Akan tetapi meskipun dalam bentuk imajiner, saluran ini dengan sukses membuat hidup kembali mantan Presiden Indonesia yang telah beberapa tahun ini meninggal dunia.
Presiden Soeharto mencatatkan tinta emas dalam sejarah pemerintahannya selama 32 tahun dalam orde yang diberi nama Orde Baru. Pro dan kontra mengikuti perjalanan sejarah Presiden yang diberikan julukan oleh media global sebagai The Smiling General itu, Jenderal yang selalu tersenyum. Julukan kepada Mantan Presiden Soeharto ini mirip dengan julukan yang diberikan oleh media kepada Presiden yang juga Jenderal, Presiden SBY. Kalau Presiden SBY diberi julukan The Thinking General, Jenderal Yang Selalu Berpikir.

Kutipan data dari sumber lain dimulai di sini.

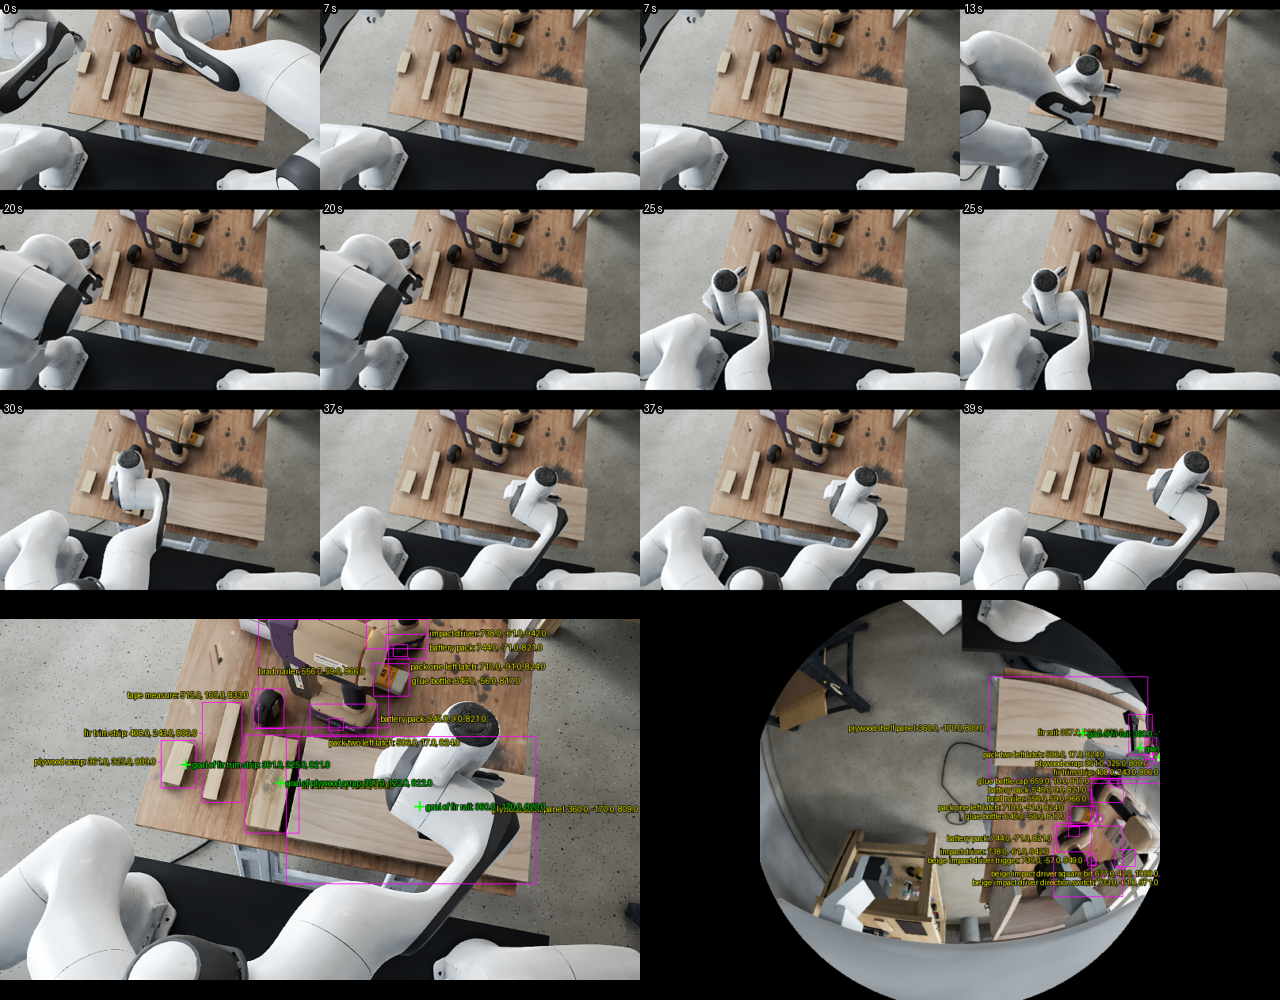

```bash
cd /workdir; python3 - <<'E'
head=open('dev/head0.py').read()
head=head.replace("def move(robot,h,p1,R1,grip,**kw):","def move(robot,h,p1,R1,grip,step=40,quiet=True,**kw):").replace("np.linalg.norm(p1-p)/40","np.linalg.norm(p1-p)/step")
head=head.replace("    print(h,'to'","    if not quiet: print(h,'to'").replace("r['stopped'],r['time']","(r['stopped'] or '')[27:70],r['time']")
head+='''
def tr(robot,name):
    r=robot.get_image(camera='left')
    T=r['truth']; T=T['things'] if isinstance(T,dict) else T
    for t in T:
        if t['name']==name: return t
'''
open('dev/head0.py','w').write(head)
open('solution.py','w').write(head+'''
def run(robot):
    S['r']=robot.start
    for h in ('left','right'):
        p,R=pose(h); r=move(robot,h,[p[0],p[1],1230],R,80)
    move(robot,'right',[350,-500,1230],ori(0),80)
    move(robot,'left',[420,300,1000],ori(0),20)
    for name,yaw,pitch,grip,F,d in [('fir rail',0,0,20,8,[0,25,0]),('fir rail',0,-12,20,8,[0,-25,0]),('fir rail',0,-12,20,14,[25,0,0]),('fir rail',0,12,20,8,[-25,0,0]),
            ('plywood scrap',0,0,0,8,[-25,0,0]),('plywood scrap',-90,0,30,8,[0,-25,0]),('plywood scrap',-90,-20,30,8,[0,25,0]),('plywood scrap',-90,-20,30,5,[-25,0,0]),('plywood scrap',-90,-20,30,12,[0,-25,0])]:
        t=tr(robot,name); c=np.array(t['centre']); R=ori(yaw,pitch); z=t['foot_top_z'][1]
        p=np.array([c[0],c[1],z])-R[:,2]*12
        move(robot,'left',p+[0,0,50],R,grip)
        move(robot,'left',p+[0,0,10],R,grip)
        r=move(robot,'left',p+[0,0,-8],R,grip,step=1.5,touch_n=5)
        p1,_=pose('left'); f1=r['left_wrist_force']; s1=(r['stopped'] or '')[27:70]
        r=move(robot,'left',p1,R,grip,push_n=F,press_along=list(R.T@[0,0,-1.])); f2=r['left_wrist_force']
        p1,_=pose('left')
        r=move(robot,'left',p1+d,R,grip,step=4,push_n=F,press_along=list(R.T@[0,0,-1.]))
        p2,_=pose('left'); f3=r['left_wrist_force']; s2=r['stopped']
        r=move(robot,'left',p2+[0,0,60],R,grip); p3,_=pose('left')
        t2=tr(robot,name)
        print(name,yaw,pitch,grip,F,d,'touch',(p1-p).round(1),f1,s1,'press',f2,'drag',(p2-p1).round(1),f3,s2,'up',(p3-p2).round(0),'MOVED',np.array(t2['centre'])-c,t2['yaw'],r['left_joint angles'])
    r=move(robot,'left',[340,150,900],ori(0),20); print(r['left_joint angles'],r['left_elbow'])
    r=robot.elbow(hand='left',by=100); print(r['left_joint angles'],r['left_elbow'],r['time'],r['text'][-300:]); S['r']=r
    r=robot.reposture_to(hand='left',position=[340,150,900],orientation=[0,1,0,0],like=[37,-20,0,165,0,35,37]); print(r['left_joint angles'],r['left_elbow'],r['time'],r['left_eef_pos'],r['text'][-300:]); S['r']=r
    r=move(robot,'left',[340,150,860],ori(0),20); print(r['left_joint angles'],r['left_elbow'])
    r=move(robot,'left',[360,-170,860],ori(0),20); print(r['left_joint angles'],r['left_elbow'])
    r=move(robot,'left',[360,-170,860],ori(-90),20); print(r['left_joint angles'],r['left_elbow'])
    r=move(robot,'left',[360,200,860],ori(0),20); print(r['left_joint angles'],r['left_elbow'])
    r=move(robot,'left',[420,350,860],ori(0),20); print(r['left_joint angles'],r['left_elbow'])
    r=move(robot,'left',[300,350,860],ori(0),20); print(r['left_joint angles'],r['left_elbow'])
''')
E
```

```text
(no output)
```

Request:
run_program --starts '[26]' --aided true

Presiden Soeharto akhirnya diberikan gelar Pahlawan Nasional, oleh Presiden Prabowo, setelah selama bertahun-tahun usulan untuk memberikan gelar Pahlawan kepada Presiden Soeharto selalu dijegal oleh mereka yang menyatakan pernah menjadi korban pada saat pemerintahan Presiden Soeharto pada masa Orde Baru.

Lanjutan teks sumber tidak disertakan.